記事のポイント
- WWFジャパンは味の素など国内企業65社の「自然資本開示」を調べた
- 調査の結果、自社と自然との依存関係の分析などに課題があることが明らかに
- 企業が自然への依存・影響関係を分析し、開示することの重要性が増している
WWFジャパンはこのほど味の素や積水ハウス、リクシルなど日本企業65社の「自然資本開示」を調べた。調査の結果、自社と自然との依存関係の分析などに課題があることが明らかになった。企業が自然への依存・影響関係を分析し、開示することの重要性は増している。(オルタナ輪番編集長=池田真隆)
自然資本とは森林や水、生物などを指し、企業は事業活動を行うにあたり、これらの資本に依存している。世界経済フォーラムが2020年に発表したレポート「ネイチャー・リスク・ライジング」では、世界のGDPの半分以上に当たる「44兆米ドル」が自然資本に依存していると指摘した。
しかし、気候変動などの影響によって自然資本が急速に減っている。そのような中、自社と自然との依存関係などを分析し、開示することが企業には求められている。
■「『依存』の分析が甘い開示に実効性は伴わない」
この自然資本の開示の流れを作ったのが、TNFD(自然関連財務情報開示タスクフォース)だ。TNFDは2023年9月、自然資本の開示に関するフレームワークを公表した。
フレームワークは、「ガバナンス」「戦略」「リスクとインパクトの管理」「測定指標とターゲット」の4本柱から成る。この4本柱は、気候変動関連の情報開示フレームワークを定めたTCFD(気候関連財務情報開示タスクフォース)と同じだ。
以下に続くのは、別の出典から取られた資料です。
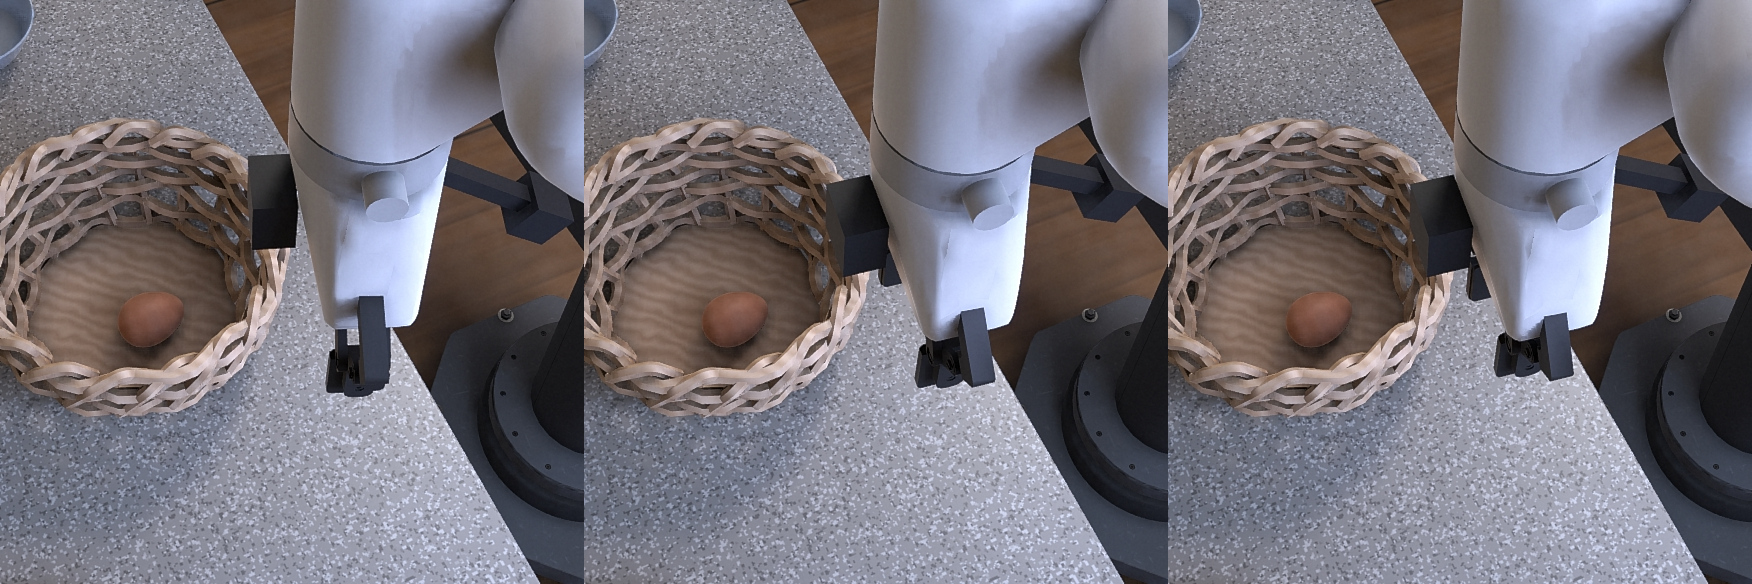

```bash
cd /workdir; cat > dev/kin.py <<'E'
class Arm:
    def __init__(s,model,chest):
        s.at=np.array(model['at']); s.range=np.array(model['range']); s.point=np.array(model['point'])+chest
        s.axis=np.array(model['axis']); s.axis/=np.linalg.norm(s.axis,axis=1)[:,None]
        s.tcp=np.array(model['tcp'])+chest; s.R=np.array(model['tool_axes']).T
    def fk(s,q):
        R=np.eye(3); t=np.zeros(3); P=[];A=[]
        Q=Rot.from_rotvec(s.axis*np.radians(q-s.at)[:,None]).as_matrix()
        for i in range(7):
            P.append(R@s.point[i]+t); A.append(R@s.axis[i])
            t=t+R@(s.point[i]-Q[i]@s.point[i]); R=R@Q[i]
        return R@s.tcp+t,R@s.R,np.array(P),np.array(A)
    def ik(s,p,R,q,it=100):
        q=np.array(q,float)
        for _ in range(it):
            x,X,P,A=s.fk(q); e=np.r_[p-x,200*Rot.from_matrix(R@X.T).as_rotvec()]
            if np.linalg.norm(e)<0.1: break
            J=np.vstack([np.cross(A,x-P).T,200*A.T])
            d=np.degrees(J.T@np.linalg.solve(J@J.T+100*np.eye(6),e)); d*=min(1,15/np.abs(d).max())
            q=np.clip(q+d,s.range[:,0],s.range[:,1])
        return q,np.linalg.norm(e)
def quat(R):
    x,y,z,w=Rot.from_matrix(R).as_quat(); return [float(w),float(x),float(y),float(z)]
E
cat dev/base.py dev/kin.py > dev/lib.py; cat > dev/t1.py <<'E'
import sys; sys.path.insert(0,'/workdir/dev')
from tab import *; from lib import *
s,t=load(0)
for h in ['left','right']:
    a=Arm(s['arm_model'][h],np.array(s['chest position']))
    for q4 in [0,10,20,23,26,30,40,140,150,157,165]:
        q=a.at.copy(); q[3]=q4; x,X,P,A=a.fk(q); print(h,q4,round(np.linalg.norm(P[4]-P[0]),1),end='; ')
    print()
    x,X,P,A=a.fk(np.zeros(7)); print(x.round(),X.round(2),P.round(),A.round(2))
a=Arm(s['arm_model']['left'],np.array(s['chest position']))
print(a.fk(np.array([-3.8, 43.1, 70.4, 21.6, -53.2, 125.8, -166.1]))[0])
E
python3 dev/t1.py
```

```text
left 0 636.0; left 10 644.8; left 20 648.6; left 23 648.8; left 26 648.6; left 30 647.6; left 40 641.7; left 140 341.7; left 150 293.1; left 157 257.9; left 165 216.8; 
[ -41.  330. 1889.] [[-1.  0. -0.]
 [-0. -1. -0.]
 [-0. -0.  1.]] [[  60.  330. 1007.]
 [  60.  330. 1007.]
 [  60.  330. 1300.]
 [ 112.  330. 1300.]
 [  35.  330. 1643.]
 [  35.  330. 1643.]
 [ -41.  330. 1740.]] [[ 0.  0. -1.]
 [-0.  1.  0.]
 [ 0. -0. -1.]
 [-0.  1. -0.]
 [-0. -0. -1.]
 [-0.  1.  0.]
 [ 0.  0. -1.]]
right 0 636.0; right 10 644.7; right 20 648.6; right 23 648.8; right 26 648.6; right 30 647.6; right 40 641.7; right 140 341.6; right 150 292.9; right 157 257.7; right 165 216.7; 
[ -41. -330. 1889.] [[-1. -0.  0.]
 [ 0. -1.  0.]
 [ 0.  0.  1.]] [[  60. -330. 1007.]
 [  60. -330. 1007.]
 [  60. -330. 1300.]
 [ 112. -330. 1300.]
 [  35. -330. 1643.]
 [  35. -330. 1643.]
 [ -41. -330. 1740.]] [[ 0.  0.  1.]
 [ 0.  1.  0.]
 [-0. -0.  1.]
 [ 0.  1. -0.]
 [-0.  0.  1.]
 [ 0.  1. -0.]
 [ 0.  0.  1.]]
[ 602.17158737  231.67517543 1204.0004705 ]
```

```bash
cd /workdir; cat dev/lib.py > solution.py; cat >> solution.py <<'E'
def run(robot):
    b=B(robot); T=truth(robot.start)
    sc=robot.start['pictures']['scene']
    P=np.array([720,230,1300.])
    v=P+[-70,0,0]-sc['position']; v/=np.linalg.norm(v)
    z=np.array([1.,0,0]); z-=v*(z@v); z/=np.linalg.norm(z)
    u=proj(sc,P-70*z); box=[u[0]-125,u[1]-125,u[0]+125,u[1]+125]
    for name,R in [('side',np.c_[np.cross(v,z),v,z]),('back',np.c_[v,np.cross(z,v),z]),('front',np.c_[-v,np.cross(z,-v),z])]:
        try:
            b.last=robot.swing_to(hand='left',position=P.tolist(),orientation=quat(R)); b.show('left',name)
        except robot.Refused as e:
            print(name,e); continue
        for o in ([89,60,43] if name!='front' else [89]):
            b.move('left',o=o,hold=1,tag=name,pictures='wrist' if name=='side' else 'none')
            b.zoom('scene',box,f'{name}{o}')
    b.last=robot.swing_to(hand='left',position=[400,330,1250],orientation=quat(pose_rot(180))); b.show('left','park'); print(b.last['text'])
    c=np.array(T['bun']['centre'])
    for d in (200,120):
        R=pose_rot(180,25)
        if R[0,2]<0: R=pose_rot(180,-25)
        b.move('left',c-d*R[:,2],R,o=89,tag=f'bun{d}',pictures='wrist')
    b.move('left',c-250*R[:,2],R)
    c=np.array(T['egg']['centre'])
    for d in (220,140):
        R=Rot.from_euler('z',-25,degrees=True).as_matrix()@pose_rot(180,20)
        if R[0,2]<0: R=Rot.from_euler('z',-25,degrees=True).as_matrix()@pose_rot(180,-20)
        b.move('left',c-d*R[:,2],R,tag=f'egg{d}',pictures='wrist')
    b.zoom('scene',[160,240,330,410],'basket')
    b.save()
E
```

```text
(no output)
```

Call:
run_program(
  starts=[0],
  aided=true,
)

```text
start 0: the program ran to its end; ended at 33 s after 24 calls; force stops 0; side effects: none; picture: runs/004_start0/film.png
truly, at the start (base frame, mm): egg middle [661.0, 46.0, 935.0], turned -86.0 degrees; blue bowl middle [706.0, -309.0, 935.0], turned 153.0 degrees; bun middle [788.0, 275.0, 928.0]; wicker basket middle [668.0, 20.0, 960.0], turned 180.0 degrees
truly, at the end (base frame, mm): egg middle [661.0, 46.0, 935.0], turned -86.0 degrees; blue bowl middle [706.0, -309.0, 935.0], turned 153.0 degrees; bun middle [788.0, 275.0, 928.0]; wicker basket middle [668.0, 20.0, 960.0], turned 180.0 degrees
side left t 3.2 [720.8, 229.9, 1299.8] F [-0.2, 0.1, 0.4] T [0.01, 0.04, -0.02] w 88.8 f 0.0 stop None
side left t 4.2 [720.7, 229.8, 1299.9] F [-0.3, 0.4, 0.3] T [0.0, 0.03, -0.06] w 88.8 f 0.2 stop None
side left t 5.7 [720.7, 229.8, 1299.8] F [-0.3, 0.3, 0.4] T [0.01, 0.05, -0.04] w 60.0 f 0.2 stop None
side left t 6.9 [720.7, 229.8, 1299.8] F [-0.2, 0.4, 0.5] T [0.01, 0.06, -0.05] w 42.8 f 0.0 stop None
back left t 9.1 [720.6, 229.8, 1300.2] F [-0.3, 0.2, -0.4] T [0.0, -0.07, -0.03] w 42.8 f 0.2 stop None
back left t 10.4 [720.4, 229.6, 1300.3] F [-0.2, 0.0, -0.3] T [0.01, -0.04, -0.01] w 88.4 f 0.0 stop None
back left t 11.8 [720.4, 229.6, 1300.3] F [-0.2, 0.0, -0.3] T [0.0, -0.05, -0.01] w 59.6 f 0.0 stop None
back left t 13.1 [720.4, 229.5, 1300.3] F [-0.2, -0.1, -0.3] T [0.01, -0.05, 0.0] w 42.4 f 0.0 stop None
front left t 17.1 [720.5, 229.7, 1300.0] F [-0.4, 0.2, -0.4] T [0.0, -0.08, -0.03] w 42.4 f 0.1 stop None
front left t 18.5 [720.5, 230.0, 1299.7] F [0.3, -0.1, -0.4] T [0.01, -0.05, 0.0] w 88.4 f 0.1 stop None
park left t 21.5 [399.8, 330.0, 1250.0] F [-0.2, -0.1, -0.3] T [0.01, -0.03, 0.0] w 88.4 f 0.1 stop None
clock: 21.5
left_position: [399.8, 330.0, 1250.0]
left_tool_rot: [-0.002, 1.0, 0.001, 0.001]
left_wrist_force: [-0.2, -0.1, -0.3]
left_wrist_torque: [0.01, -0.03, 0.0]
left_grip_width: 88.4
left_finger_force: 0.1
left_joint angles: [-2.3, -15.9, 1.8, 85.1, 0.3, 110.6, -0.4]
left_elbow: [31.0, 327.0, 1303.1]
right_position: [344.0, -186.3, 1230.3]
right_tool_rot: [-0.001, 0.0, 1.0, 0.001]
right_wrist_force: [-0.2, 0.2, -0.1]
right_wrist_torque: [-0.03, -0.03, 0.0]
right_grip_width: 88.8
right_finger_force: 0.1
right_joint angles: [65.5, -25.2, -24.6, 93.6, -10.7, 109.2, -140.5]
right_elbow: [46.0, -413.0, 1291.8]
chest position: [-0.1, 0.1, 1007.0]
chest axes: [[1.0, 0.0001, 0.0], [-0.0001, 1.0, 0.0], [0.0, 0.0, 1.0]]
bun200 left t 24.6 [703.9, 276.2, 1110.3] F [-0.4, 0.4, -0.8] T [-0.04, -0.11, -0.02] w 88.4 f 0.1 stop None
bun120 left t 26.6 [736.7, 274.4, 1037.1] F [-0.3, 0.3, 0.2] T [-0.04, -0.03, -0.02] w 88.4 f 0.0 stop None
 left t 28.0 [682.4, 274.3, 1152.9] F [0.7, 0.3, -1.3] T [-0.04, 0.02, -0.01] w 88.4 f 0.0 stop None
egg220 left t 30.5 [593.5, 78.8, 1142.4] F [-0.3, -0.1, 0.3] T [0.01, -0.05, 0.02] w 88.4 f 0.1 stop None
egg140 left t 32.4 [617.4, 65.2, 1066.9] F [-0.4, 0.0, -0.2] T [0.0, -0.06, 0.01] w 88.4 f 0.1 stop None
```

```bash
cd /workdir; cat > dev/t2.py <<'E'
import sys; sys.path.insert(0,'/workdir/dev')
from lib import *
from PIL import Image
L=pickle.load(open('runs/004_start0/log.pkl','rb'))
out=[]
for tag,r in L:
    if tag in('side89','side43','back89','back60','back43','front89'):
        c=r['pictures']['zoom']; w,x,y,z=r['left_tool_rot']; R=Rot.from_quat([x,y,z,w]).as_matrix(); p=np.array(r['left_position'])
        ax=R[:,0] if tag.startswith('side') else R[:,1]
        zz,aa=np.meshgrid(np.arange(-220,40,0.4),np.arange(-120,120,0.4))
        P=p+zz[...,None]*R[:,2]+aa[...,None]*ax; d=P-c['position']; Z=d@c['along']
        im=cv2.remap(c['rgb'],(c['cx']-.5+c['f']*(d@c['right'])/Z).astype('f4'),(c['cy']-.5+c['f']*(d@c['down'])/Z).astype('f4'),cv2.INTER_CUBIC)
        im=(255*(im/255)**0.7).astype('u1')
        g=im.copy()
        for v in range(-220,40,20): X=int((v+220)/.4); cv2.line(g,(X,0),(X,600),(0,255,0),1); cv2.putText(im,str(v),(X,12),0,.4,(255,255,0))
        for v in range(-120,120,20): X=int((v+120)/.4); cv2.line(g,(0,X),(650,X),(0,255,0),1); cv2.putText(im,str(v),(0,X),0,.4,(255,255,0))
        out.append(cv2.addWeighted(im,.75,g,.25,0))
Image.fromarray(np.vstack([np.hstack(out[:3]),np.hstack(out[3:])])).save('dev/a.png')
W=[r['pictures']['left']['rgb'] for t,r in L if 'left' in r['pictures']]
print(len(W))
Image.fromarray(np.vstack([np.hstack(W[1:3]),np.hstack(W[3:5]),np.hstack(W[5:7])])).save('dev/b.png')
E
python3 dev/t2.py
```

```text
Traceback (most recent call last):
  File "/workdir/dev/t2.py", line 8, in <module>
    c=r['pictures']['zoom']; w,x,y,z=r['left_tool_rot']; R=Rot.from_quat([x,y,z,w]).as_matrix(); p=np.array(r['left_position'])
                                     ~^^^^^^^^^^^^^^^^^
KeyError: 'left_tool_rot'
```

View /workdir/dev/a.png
TNFDとTCFDが求める開示の構成は同じだが、両者には大きな違いがある。それは、「自然への依存とインパクト」の分析だ。TNFDでは、その分析結果に基づきリスクと機会を特定し、ガバナンスや戦略など4本柱の情報開示を求めた。

つまり、自然資本開示を行うにあたり、自社と自然との依存やインパクトの関係性を十分に分析できていないままで情報開示に取り組んでも、「実効性」が評価されない。
加えて、自然資本への依存と影響を、バリューチェーン含めて「場所」単位で分析することが重要だ。気候変動の対応については、「CO2」という共通の指標があるが、自然資本にはない。一つひとつの場所ごとに適した指標を用いて分析しなければいけない。
WWFジャパンでは、こうした観点を踏まえて、TNFDのフレームワークに基づき開示した65社の日本企業を調べた。調査対象期間は、2024年1月1日~12月31日まで。

調査の結果、4つの課題が明らかになった。一つ目は、場所に基づいた自然への依存と影響に伴うリスク・機会に関する分析の開示だ。65社全てが、原材料として扱うコモディティや事業部門を特定するなど、依存・影響関係の分析を進めていたが、多くの企業が一般論の分析結果にとどまっていた。
■「先住民族への影響」: 多くの企業が抜け落ちも
バリューチェーン全体で、自然への依存と影響を分析し、ネガティブインパクトの回避に取り組む方針を掲げた企業も少なかった。
さらに、自然資本への依存や影響について、財務にどのような影響が及ぶか定量化した企業も少なく、その数は65社中、わずか13社だったとまとめた。IPLC(先住民族と地域社会)への影響の分析については、多くの企業が抜け落ちていたという。
同調査を担当した、WWFジャパンの自然保護室金融グループに所属する小池祐輔氏は、自然資本の開示に向けた日本企業の姿勢は国際的に評価されていると話した。
TNFDのフレームワークに則り開示すると宣言した企業群を「TNFDアダプター」と呼ぶが、現在世界に611社ある。そのうち、日本企業は180社で世界最多を誇る。
一方で、「既存の社内情報や外部データツールの内容をTNFDフレームワークに当てはめただけの開示が目立つことも否めない」と指摘し、自然関連課題の分析を通じて、自然に負荷をかけるビジネスモデルを根本から変革する契機となることを期待したいと話した。